Tuesday, October 27, 2015

Receiving, as much as Giving, is an act of Yoga.


Being in the "yogasphere," there's often a lot of hype or hearsay about what makes someone "yogic."

You've probably deduced that I love this topic. I get to read articles published by dear friends, peruse ancient texts (FYI "peruse" means to read carefully and not skim - who knew?), review research in science and education publications, and I get to practice alongside and under guidance of incredible yoga teachers and gurus.  But one of my favorite kinds of learning is one that unexpectedly sheds the light on all of the elements I choose to formally study: Talking to my parents.

My mom recently shared a story with me on a brief visit to Florida, where I grew up, as we drove back to our house from a yoga lecture. Her story offered a kind of purity and balance to what already was a positive experience of listening to a yogi's wise words.

As luck would have it, the timing of my pop-in home a few weeks ago was during a visit from Swami Muktananda, a man who travels nearly 9 months of the year through Europe and the U.S. before returning to India for three months of continued Kripalu yoga practice and planning.  My parents and I had just driven to a humble Hindu temple- a refurbished Tampa single-family home lined with red carpet and modest deities and paintings where the living room would have been- to listen to a lecture the Swami offered. He stood wearing a kurti dyed traditional turmeric orange at the door with a soft smile that made you feel peaceful - maybe more from his eyes than from his grin. People of Indian background were the majority (a rarity for me to experience since childhood which I've now learned to relish when it happens) though people from all races, ethnicities, and faiths were present. No exclusion. We were all there to gratefully receive his teachings.

Swami Muktananda's lecture and song hour offered insight into an inherent knowingness in all of us. How a cat can give birth to her kittens and know exactly how to care for them - no guidebook needed. Instinct is something all beings share. The swami's calling attention to this everyday knowledge allowed me to be mindful of the magic in Self. Of the profound intelligence in all Life.  The swami belted out mantras from the center of his chest, his eyes closed and happy as he swayed. It would seem that in his deeply committed offering of his own explorations of spirituality and free living through yoga and meditation were completely "self-less."  That this man, who is what I would truly call the definition of humble and pious, only gives without taking.  I thought to myself, "Man, this guy is truly yogic."

What what I now see as my half-understanding of the level of his "yogicity" or "yogic-ness" or whatever we want to call it was made more complete by a story my mother shared soon afterward as we drove through quiet, winding roads home later that night.

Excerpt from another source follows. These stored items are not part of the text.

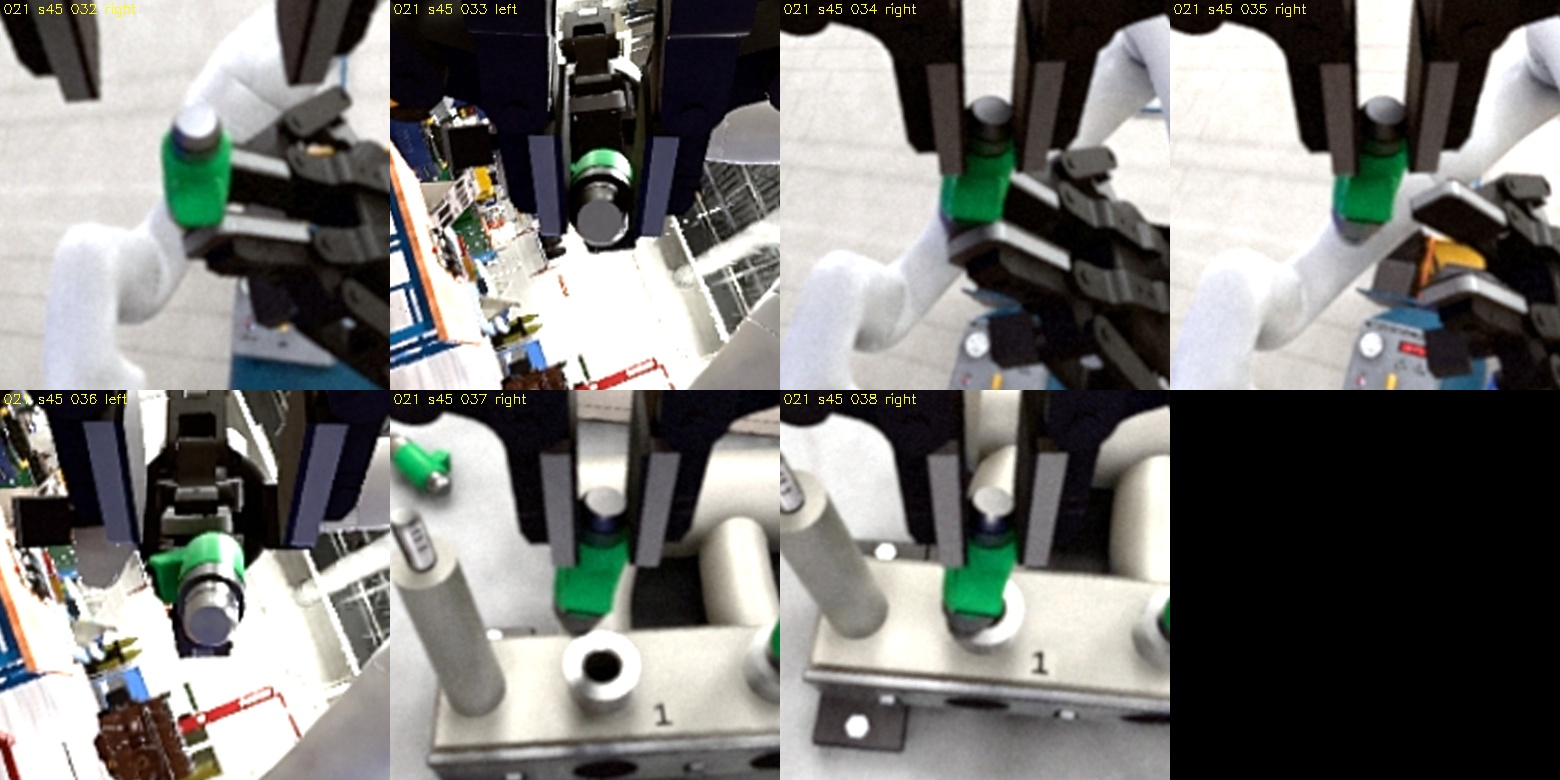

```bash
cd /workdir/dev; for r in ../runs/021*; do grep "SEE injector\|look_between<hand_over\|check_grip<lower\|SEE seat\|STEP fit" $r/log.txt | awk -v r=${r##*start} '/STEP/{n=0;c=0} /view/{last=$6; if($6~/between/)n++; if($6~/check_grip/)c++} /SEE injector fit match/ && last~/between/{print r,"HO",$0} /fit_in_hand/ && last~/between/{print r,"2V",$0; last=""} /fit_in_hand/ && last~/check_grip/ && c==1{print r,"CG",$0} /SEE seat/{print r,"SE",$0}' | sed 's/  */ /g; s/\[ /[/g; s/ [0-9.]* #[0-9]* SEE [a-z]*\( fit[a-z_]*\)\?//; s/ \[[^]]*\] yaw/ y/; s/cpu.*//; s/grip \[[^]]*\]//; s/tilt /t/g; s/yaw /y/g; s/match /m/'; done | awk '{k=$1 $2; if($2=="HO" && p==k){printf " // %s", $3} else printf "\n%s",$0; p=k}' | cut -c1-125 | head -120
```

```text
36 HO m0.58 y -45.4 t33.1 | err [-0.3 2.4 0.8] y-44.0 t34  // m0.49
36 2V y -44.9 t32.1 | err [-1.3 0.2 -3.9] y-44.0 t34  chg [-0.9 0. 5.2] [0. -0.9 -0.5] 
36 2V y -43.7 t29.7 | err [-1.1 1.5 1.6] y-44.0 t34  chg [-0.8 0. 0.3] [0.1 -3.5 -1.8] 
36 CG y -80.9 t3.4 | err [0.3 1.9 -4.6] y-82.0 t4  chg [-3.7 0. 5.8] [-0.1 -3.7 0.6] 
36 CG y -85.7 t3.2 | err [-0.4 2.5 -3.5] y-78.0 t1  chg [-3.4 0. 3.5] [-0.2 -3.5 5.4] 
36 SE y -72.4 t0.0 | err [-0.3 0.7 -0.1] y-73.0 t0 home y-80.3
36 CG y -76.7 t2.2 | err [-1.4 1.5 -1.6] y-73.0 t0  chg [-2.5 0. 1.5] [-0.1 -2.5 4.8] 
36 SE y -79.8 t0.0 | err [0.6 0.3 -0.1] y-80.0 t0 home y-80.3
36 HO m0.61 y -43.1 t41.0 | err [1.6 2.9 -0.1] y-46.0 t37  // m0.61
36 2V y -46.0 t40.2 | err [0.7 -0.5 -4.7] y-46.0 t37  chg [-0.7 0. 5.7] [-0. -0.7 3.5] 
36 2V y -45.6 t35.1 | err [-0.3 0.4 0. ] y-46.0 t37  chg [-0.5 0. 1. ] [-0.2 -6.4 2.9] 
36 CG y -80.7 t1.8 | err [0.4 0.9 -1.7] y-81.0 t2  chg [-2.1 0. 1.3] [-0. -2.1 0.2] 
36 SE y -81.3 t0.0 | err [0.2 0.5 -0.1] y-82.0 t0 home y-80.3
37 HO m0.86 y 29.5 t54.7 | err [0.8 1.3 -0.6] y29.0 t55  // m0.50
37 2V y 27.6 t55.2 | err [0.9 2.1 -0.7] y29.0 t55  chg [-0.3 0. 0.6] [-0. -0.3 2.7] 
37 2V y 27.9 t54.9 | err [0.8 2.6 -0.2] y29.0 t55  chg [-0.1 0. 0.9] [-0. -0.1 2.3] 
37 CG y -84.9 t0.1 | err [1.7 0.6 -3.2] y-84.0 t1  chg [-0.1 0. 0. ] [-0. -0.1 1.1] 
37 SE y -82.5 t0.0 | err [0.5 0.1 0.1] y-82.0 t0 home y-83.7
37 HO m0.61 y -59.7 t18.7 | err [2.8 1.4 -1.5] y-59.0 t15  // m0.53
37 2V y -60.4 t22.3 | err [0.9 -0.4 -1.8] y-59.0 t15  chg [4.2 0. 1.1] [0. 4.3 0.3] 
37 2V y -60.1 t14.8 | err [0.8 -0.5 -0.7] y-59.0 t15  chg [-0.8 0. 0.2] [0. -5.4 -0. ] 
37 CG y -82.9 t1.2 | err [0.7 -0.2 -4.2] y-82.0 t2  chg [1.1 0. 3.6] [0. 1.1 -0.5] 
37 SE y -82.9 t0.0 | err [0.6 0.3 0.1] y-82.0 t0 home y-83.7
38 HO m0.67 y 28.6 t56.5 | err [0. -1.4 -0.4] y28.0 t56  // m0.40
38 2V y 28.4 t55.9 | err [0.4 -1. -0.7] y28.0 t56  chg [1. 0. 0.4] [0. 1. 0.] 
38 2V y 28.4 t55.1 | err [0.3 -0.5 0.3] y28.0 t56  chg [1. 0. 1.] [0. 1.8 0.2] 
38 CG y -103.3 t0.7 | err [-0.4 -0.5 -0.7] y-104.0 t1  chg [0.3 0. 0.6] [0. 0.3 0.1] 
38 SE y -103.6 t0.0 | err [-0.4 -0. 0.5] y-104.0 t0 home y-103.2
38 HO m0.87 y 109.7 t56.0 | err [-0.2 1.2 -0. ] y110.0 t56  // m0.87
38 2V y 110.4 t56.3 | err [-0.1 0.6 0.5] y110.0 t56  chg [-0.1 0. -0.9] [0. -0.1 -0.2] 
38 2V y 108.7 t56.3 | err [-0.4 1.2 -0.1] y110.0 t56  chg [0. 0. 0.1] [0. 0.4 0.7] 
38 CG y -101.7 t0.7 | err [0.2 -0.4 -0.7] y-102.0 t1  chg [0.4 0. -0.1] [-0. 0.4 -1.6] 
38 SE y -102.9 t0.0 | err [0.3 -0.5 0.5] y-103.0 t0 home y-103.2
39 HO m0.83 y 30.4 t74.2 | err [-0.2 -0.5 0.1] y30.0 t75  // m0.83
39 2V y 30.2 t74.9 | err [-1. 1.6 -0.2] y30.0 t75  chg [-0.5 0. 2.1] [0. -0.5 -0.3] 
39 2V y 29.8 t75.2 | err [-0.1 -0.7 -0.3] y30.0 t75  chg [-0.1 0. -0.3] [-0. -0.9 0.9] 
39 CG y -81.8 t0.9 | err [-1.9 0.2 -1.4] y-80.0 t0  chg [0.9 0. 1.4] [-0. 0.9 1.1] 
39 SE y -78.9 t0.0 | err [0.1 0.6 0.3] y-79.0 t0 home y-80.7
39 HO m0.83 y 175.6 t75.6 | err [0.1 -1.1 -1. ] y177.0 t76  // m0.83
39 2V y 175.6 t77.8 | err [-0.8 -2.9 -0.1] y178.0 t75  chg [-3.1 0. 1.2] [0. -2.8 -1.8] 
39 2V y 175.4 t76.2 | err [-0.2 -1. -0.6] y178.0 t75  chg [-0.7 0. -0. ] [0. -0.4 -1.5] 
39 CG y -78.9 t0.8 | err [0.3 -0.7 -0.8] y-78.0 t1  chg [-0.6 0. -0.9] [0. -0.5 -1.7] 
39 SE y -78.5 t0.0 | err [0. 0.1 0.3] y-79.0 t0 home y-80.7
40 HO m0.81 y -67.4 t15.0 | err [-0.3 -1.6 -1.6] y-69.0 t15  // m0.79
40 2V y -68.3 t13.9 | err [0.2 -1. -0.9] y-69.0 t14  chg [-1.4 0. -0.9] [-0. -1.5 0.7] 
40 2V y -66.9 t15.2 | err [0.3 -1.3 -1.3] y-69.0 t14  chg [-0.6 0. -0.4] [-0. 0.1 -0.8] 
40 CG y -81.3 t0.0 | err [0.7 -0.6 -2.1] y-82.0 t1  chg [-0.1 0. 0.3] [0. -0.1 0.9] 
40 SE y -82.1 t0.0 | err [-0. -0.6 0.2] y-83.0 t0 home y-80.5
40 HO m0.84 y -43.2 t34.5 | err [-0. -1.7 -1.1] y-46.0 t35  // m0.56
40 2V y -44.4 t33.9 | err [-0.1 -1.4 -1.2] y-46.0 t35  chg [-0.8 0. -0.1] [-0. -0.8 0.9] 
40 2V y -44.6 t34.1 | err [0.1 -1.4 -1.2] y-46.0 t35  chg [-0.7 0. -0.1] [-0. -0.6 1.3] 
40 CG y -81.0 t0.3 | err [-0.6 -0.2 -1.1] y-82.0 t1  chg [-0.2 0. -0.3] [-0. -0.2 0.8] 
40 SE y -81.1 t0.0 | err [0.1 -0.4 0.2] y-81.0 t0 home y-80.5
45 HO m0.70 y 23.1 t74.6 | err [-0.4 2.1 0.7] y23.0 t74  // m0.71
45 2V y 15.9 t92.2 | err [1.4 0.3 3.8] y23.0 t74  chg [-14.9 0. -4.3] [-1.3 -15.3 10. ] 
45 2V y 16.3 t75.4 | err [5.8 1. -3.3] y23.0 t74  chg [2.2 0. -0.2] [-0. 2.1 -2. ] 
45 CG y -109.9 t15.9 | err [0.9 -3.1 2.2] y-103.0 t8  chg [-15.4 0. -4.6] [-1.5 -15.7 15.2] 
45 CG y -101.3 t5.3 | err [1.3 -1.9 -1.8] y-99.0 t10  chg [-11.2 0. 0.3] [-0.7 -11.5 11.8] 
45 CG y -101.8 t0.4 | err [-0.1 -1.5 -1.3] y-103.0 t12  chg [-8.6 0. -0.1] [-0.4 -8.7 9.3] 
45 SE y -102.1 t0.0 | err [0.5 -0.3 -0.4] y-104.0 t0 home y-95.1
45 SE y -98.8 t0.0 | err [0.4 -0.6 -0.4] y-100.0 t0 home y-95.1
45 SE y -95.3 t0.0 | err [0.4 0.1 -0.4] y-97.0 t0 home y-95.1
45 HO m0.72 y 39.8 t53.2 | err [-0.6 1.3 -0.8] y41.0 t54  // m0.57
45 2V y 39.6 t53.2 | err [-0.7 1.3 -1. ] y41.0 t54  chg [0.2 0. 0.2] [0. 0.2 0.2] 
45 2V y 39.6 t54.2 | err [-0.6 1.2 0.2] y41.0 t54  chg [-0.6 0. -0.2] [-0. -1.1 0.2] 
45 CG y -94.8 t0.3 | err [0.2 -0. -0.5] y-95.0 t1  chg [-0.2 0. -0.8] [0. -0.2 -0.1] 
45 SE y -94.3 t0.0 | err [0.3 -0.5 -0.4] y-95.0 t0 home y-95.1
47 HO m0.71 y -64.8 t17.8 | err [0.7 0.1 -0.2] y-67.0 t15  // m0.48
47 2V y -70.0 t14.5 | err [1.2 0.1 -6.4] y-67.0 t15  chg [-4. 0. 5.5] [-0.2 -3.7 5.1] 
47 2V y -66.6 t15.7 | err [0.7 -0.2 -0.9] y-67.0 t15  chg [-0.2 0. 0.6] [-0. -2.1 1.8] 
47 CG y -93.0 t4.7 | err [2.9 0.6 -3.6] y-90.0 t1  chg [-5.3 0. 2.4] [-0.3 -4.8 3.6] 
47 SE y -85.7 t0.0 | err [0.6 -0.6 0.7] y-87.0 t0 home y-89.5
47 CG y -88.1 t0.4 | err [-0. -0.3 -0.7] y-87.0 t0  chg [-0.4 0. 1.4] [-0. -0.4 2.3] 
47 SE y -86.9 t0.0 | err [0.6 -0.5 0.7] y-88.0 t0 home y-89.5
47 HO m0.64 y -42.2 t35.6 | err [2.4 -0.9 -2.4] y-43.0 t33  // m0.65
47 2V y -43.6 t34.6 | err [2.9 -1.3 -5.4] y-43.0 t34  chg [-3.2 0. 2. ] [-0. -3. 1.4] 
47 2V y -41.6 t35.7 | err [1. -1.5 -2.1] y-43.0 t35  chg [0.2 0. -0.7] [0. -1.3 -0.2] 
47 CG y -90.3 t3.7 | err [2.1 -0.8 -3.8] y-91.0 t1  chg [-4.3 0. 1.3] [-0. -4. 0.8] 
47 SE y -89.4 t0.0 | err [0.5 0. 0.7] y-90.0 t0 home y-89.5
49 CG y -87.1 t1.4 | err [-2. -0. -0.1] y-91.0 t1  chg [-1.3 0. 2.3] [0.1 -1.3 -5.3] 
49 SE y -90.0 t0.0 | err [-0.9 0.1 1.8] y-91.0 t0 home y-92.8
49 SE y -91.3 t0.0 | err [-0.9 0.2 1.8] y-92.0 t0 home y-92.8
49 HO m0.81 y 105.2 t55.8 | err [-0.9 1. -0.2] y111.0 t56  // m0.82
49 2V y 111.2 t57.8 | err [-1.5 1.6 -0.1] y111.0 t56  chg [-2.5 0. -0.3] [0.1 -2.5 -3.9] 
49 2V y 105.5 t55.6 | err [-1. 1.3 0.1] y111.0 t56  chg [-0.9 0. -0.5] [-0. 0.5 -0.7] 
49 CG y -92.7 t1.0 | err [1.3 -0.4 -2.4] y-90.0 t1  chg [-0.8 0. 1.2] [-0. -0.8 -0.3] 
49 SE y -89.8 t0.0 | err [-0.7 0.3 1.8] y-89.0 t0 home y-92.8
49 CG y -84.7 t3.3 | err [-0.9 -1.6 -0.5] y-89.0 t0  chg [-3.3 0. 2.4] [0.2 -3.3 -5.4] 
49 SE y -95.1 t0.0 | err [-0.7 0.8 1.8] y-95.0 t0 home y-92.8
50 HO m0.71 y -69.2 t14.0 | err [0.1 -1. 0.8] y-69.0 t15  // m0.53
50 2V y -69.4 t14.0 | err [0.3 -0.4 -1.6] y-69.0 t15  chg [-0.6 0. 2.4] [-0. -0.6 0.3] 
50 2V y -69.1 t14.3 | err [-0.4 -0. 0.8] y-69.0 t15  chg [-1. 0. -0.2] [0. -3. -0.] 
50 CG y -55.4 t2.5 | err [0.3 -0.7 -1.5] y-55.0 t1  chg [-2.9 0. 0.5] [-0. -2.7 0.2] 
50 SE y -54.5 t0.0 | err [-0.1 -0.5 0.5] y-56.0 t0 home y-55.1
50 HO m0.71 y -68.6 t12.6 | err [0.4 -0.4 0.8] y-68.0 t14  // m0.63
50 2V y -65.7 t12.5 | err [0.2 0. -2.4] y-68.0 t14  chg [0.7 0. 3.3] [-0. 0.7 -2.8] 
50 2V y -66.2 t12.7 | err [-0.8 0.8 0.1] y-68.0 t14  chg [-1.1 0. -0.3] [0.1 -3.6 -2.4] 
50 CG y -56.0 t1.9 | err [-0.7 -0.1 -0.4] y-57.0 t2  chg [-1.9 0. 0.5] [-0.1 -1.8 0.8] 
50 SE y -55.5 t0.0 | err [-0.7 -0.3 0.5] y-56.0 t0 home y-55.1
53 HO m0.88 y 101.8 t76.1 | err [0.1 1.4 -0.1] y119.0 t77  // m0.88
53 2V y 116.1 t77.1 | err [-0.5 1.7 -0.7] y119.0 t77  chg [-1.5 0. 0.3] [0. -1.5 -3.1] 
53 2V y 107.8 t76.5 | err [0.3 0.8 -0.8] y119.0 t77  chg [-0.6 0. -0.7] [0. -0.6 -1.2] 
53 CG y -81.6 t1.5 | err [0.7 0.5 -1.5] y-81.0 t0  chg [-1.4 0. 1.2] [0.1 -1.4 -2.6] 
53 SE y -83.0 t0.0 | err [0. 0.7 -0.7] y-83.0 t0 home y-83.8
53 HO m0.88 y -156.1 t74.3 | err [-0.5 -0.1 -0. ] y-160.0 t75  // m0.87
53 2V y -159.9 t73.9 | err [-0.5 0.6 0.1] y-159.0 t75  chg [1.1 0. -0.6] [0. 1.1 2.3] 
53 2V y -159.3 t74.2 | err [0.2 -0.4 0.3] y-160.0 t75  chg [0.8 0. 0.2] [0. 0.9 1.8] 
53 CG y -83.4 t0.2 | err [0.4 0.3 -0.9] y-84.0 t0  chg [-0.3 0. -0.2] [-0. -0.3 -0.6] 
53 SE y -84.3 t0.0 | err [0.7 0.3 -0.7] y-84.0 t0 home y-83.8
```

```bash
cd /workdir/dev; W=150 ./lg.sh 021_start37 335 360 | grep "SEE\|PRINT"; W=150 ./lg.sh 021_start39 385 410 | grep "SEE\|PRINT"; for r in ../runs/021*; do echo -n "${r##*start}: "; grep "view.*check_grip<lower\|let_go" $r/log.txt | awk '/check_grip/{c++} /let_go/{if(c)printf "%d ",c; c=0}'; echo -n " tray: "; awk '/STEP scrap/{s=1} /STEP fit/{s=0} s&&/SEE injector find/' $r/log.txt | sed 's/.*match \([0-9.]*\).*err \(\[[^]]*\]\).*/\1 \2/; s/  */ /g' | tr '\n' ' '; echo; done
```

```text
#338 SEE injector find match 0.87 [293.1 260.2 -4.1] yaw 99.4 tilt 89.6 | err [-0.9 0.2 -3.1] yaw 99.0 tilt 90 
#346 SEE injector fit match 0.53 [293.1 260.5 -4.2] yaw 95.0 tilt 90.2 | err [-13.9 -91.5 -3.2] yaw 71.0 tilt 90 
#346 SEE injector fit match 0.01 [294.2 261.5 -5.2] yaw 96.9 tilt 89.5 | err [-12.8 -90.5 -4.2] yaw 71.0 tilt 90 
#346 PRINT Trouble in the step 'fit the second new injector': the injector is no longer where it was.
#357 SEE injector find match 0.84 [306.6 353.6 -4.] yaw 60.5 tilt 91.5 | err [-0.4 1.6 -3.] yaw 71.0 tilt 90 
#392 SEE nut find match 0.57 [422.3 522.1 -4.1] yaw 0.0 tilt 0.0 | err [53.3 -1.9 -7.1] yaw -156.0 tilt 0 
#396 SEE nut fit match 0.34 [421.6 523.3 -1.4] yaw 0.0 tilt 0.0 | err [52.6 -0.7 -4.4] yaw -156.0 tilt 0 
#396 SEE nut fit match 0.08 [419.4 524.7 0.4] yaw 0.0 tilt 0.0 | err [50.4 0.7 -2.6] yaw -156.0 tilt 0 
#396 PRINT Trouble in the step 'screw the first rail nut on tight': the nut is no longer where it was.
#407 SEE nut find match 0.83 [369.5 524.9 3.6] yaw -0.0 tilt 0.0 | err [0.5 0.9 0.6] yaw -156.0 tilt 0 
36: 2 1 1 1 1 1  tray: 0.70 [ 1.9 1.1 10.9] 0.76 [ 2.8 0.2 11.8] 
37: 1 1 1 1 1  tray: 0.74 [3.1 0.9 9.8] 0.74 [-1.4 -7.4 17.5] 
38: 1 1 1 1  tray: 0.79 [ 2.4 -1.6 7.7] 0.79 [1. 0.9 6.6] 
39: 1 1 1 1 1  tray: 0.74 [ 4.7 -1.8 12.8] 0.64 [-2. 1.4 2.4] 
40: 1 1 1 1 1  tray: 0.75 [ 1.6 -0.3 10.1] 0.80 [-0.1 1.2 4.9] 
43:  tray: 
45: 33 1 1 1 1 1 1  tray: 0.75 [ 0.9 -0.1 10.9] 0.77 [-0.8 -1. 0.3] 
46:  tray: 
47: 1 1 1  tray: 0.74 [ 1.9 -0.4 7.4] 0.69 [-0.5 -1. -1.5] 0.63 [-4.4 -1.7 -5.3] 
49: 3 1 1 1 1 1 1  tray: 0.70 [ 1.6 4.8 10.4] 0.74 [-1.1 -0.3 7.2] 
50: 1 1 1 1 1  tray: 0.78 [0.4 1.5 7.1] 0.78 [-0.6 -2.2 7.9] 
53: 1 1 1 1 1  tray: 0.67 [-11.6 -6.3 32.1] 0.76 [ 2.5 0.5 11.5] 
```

She told me about how on Swami Muktananda's visit the previous year, she and my dad had the privilege of driving the swami in our car to stay in one of our local friend's home for that night. On Swami Muktananda's travels for nine months, she explained, he is invited into homes to stay the night where he is given food, place to sleep, place to bathe.  When she and my dad had offered Swami Muktananda a ride to my "uncle's" (family friend's) house, he simply and graciously accepted without fuss or strangulated thank yous. When he stayed in my uncle's home and sat for dinner and breakfasts prepared for him by someone he had just met, he openly and graciously received it.

We often imagine that it is "un-yogic" to receive. That it is "un-yogic" to rely on others' for support and to allow us to stay lifted.  But what is clear from my mother's story after having viewed Swami Muktananda as only a noble giver of lectures is that the act of receiving - the art of receiving - is equally as important as giving.

We stand as individuals, yes, but we also trust and rely on one another as a collective. There is no shame in accepting when we offer in other ways.  And when we start to feel off-balance (maybe without spreadsheet evidence but more just a feeling of giving or receiving out of balance -I know you've felt it!) - to me, being yogic means simply paying attention to that.  It is a more profound and a higher level of trust than immediate 1-1 exchange of "I scratch your back, you scratch mine."  It is a trust in the Wholeness of all that is- that what we are putting out there is being received, and that what we are receiving may not look or feel exactly like what we are giving, but it is there for receiving.

We can all rest and evolve in being yogic. It is not reserved only for those who wear turmeric shirts or for those who own a purple yoga mat.  Yoga is Unity. Yoga is All. Reception is the balance to Giving. Giving is the balance to Reception.

We, Individually, make up a beautiful, intended Collective yogasphere.